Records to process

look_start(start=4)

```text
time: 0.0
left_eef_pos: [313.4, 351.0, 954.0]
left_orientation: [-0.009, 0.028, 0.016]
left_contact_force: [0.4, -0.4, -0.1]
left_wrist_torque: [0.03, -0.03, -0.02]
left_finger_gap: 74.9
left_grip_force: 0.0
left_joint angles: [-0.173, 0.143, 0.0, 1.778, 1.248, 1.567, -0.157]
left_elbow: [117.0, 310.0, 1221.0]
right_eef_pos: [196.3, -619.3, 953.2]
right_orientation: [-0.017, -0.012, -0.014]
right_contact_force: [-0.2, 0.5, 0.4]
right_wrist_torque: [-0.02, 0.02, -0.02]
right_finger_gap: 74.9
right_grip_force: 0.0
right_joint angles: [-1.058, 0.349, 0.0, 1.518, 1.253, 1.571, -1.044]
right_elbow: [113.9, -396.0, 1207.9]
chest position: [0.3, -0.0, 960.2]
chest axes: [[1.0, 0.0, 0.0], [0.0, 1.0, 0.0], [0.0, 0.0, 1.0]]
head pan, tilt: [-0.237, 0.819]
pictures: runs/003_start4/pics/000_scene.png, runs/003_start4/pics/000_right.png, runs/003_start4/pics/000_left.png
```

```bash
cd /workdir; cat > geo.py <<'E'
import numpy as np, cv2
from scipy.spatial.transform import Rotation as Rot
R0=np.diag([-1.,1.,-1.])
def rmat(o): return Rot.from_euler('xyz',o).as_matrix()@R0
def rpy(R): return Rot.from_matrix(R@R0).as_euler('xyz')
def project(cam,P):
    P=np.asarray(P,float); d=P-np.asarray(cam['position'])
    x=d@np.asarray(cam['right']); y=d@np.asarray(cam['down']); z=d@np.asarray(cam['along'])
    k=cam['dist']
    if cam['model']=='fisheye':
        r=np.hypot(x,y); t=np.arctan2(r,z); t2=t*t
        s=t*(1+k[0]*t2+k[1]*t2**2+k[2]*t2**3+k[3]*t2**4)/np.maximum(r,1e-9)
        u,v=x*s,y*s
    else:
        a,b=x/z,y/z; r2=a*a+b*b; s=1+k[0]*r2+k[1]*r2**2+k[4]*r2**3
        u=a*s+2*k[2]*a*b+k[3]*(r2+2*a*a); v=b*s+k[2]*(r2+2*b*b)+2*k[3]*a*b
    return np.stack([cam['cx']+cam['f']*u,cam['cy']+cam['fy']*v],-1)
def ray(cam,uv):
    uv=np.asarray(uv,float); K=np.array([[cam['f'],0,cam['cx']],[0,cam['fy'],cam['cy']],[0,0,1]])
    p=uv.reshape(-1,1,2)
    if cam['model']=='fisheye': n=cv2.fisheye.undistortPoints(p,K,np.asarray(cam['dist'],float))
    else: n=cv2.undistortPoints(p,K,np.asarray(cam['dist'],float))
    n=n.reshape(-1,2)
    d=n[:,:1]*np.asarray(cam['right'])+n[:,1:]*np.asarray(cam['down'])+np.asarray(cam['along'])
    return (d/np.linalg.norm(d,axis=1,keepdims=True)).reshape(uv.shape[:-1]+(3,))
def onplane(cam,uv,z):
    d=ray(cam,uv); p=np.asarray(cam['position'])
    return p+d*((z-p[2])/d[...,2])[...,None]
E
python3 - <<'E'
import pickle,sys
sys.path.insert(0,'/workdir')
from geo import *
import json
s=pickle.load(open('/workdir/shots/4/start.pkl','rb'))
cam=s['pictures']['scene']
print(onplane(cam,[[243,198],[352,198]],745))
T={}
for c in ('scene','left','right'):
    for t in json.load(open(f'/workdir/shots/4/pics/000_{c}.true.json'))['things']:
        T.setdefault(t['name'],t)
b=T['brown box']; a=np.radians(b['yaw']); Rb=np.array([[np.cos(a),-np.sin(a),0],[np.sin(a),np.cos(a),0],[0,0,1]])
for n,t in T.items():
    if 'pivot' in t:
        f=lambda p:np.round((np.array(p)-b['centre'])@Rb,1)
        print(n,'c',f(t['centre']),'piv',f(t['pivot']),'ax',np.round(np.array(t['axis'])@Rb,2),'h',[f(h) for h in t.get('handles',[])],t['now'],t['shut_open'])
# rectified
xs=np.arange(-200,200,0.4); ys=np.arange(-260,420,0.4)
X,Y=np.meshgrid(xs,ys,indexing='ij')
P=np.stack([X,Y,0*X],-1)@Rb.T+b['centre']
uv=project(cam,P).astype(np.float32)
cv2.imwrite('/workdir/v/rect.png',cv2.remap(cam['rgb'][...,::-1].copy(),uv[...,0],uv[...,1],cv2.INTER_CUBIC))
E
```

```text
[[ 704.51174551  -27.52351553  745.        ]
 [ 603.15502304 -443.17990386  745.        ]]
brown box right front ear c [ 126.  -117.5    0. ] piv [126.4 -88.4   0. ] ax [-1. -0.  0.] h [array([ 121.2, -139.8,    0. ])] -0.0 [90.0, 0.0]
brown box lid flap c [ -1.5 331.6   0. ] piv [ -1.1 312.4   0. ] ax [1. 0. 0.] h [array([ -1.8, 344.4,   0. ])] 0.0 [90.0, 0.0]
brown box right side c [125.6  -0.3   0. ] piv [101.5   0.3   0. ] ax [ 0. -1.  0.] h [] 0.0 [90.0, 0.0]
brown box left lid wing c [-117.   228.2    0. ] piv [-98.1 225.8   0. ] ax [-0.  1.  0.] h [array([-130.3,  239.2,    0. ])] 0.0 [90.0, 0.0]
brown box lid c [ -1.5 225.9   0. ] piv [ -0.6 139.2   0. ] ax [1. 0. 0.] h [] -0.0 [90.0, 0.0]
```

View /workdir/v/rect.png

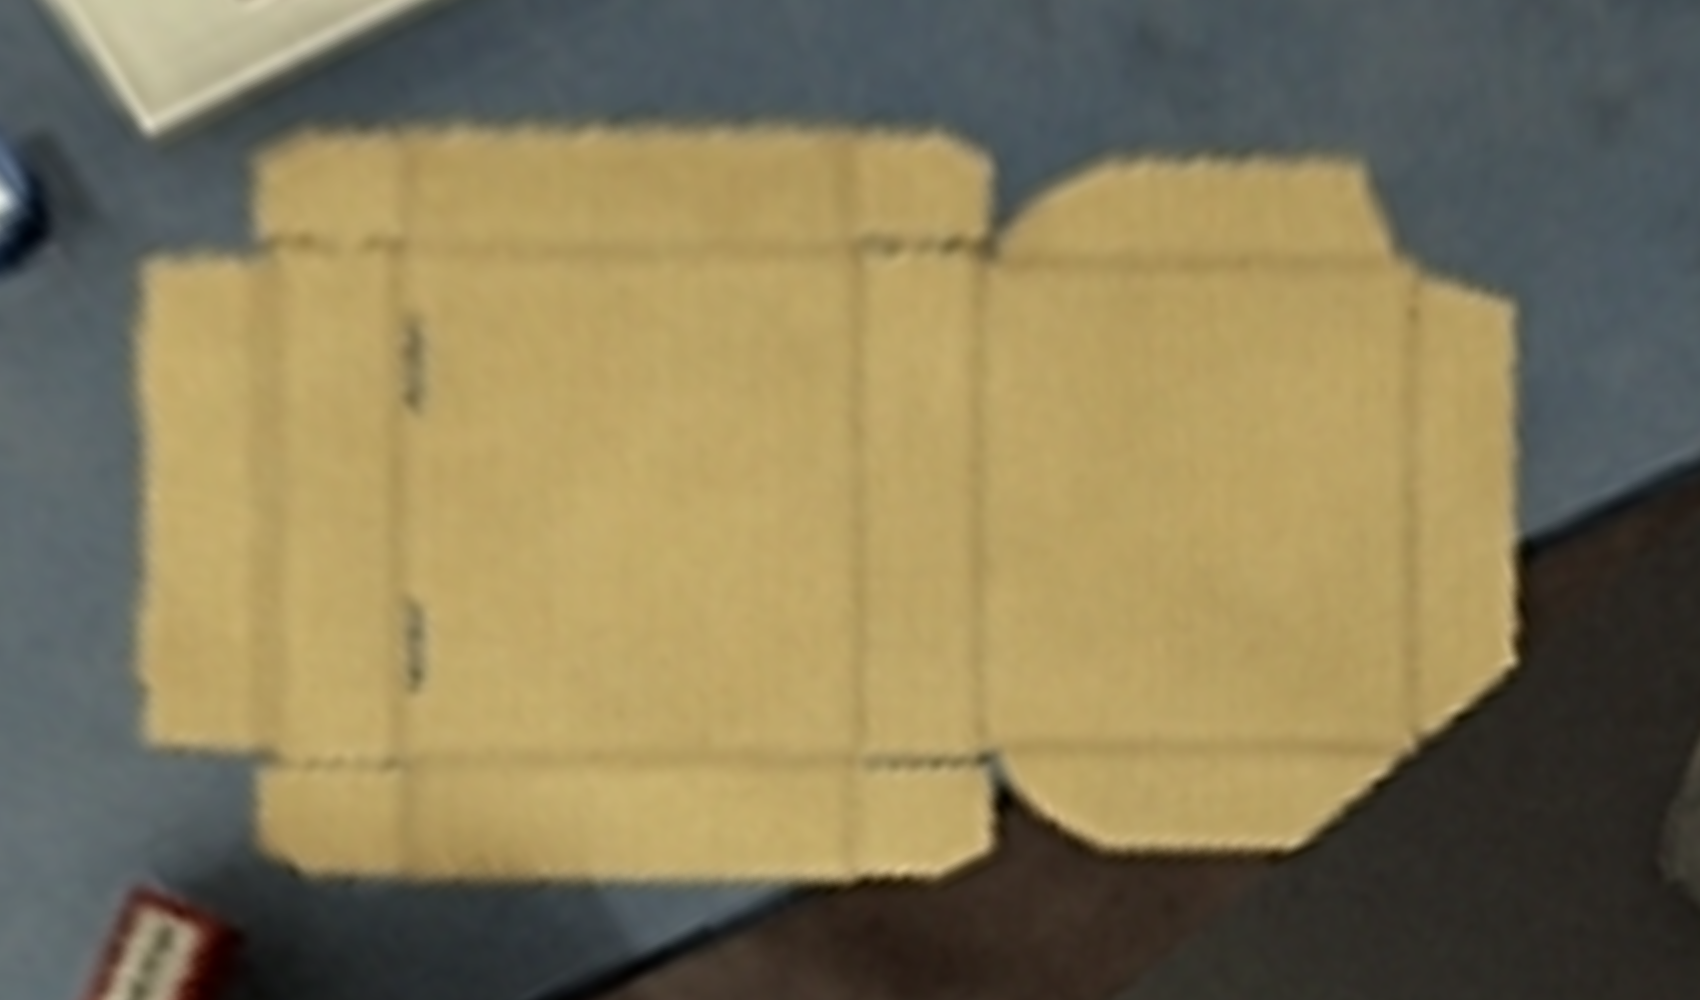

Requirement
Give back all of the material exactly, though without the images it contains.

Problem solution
look_start(start=4)

```text
time: 0.0
left_eef_pos: [313.4, 351.0, 954.0]
left_orientation: [-0.009, 0.028, 0.016]
left_contact_force: [0.4, -0.4, -0.1]
left_wrist_torque: [0.03, -0.03, -0.02]
left_finger_gap: 74.9
left_grip_force: 0.0
left_joint angles: [-0.173, 0.143, 0.0, 1.778, 1.248, 1.567, -0.157]
left_elbow: [117.0, 310.0, 1221.0]
right_eef_pos: [196.3, -619.3, 953.2]
right_orientation: [-0.017, -0.012, -0.014]
right_contact_force: [-0.2, 0.5, 0.4]
right_wrist_torque: [-0.02, 0.02, -0.02]
right_finger_gap: 74.9
right_grip_force: 0.0
right_joint angles: [-1.058, 0.349, 0.0, 1.518, 1.253, 1.571, -1.044]
right_elbow: [113.9, -396.0, 1207.9]
chest position: [0.3, -0.0, 960.2]
chest axes: [[1.0, 0.0, 0.0], [0.0, 1.0, 0.0], [0.0, 0.0, 1.0]]
head pan, tilt: [-0.237, 0.819]
pictures: runs/003_start4/pics/000_scene.png, runs/003_start4/pics/000_right.png, runs/003_start4/pics/000_left.png
```

```bash
cd /workdir; cat > geo.py <<'E'
import numpy as np, cv2
from scipy.spatial.transform import Rotation as Rot
R0=np.diag([-1.,1.,-1.])
def rmat(o): return Rot.from_euler('xyz',o).as_matrix()@R0
def rpy(R): return Rot.from_matrix(R@R0).as_euler('xyz')
def project(cam,P):
    P=np.asarray(P,float); d=P-np.asarray(cam['position'])
    x=d@np.asarray(cam['right']); y=d@np.asarray(cam['down']); z=d@np.asarray(cam['along'])
    k=cam['dist']
    if cam['model']=='fisheye':
        r=np.hypot(x,y); t=np.arctan2(r,z); t2=t*t
        s=t*(1+k[0]*t2+k[1]*t2**2+k[2]*t2**3+k[3]*t2**4)/np.maximum(r,1e-9)
        u,v=x*s,y*s
    else:
        a,b=x/z,y/z; r2=a*a+b*b; s=1+k[0]*r2+k[1]*r2**2+k[4]*r2**3
        u=a*s+2*k[2]*a*b+k[3]*(r2+2*a*a); v=b*s+k[2]*(r2+2*b*b)+2*k[3]*a*b
    return np.stack([cam['cx']+cam['f']*u,cam['cy']+cam['fy']*v],-1)
def ray(cam,uv):
    uv=np.asarray(uv,float); K=np.array([[cam['f'],0,cam['cx']],[0,cam['fy'],cam['cy']],[0,0,1]])
    p=uv.reshape(-1,1,2)
    if cam['model']=='fisheye': n=cv2.fisheye.undistortPoints(p,K,np.asarray(cam['dist'],float))
    else: n=cv2.undistortPoints(p,K,np.asarray(cam['dist'],float))
    n=n.reshape(-1,2)
    d=n[:,:1]*np.asarray(cam['right'])+n[:,1:]*np.asarray(cam['down'])+np.asarray(cam['along'])
    return (d/np.linalg.norm(d,axis=1,keepdims=True)).reshape(uv.shape[:-1]+(3,))
def onplane(cam,uv,z):
    d=ray(cam,uv); p=np.asarray(cam['position'])
    return p+d*((z-p[2])/d[...,2])[...,None]
E
python3 - <<'E'
import pickle,sys
sys.path.insert(0,'/workdir')
from geo import *
import json
s=pickle.load(open('/workdir/shots/4/start.pkl','rb'))
cam=s['pictures']['scene']
print(onplane(cam,[[243,198],[352,198]],745))
T={}
for c in ('scene','left','right'):
    for t in json.load(open(f'/workdir/shots/4/pics/000_{c}.true.json'))['things']:
        T.setdefault(t['name'],t)
b=T['brown box']; a=np.radians(b['yaw']); Rb=np.array([[np.cos(a),-np.sin(a),0],[np.sin(a),np.cos(a),0],[0,0,1]])
for n,t in T.items():
    if 'pivot' in t:
        f=lambda p:np.round((np.array(p)-b['centre'])@Rb,1)
        print(n,'c',f(t['centre']),'piv',f(t['pivot']),'ax',np.round(np.array(t['axis'])@Rb,2),'h',[f(h) for h in t.get('handles',[])],t['now'],t['shut_open'])
# rectified
xs=np.arange(-200,200,0.4); ys=np.arange(-260,420,0.4)
X,Y=np.meshgrid(xs,ys,indexing='ij')
P=np.stack([X,Y,0*X],-1)@Rb.T+b['centre']
uv=project(cam,P).astype(np.float32)
cv2.imwrite('/workdir/v/rect.png',cv2.remap(cam['rgb'][...,::-1].copy(),uv[...,0],uv[...,1],cv2.INTER_CUBIC))
E
```

```text
[[ 704.51174551  -27.52351553  745.        ]
 [ 603.15502304 -443.17990386  745.        ]]
brown box right front ear c [ 126.  -117.5    0. ] piv [126.4 -88.4   0. ] ax [-1. -0.  0.] h [array([ 121.2, -139.8,    0. ])] -0.0 [90.0, 0.0]
brown box lid flap c [ -1.5 331.6   0. ] piv [ -1.1 312.4   0. ] ax [1. 0. 0.] h [array([ -1.8, 344.4,   0. ])] 0.0 [90.0, 0.0]
brown box right side c [125.6  -0.3   0. ] piv [101.5   0.3   0. ] ax [ 0. -1.  0.] h [] 0.0 [90.0, 0.0]
brown box left lid wing c [-117.   228.2    0. ] piv [-98.1 225.8   0. ] ax [-0.  1.  0.] h [array([-130.3,  239.2,    0. ])] 0.0 [90.0, 0.0]
brown box lid c [ -1.5 225.9   0. ] piv [ -0.6 139.2   0. ] ax [1. 0. 0.] h [] -0.0 [90.0, 0.0]
```

View /workdir/v/rect.png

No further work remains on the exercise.